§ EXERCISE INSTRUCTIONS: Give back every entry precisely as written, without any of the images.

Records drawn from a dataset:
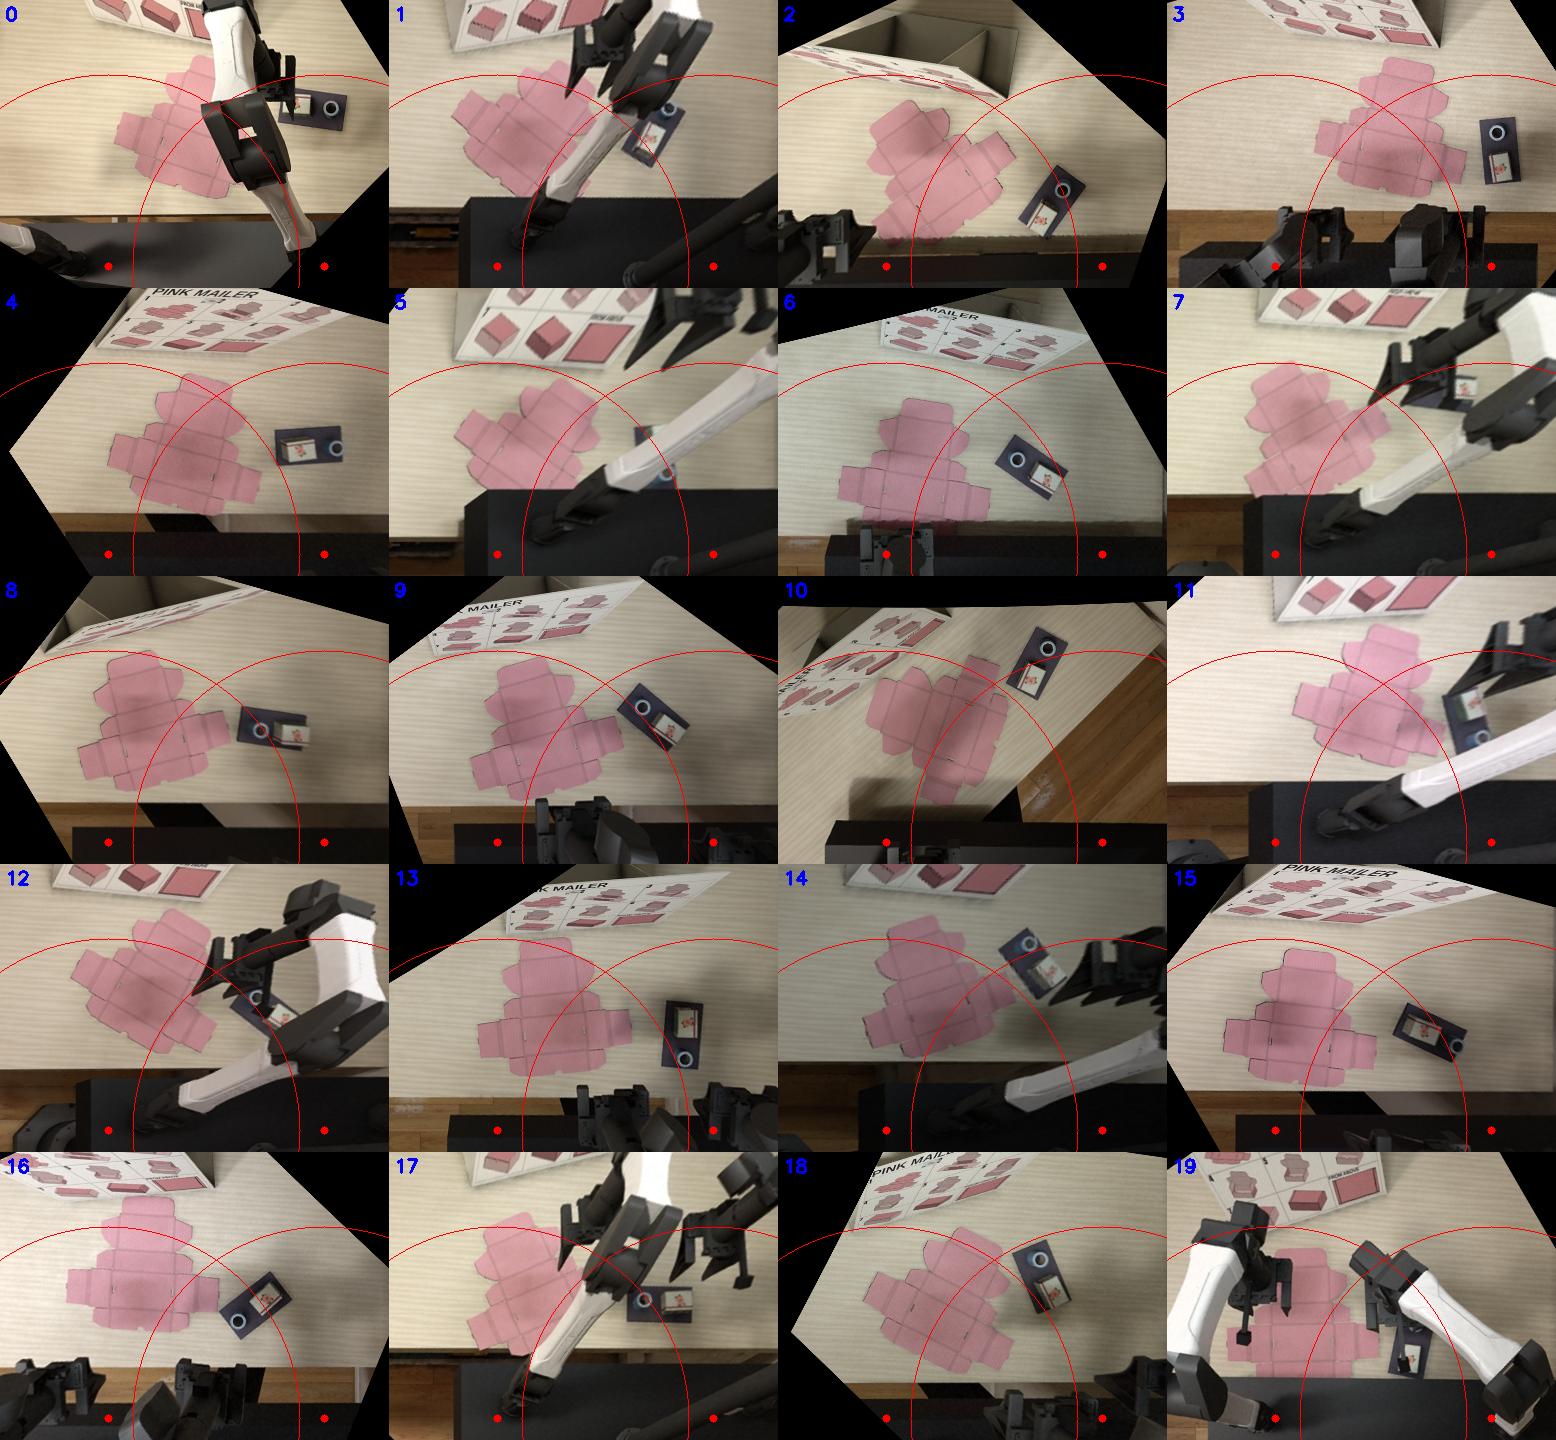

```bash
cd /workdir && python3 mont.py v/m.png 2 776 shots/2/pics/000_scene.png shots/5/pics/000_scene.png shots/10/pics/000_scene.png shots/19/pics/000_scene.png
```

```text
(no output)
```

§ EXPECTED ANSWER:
```bash
cd /workdir && python3 mont.py v/m.png 2 776 shots/2/pics/000_scene.png shots/5/pics/000_scene.png shots/10/pics/000_scene.png shots/19/pics/000_scene.png
```

```text
(no output)
```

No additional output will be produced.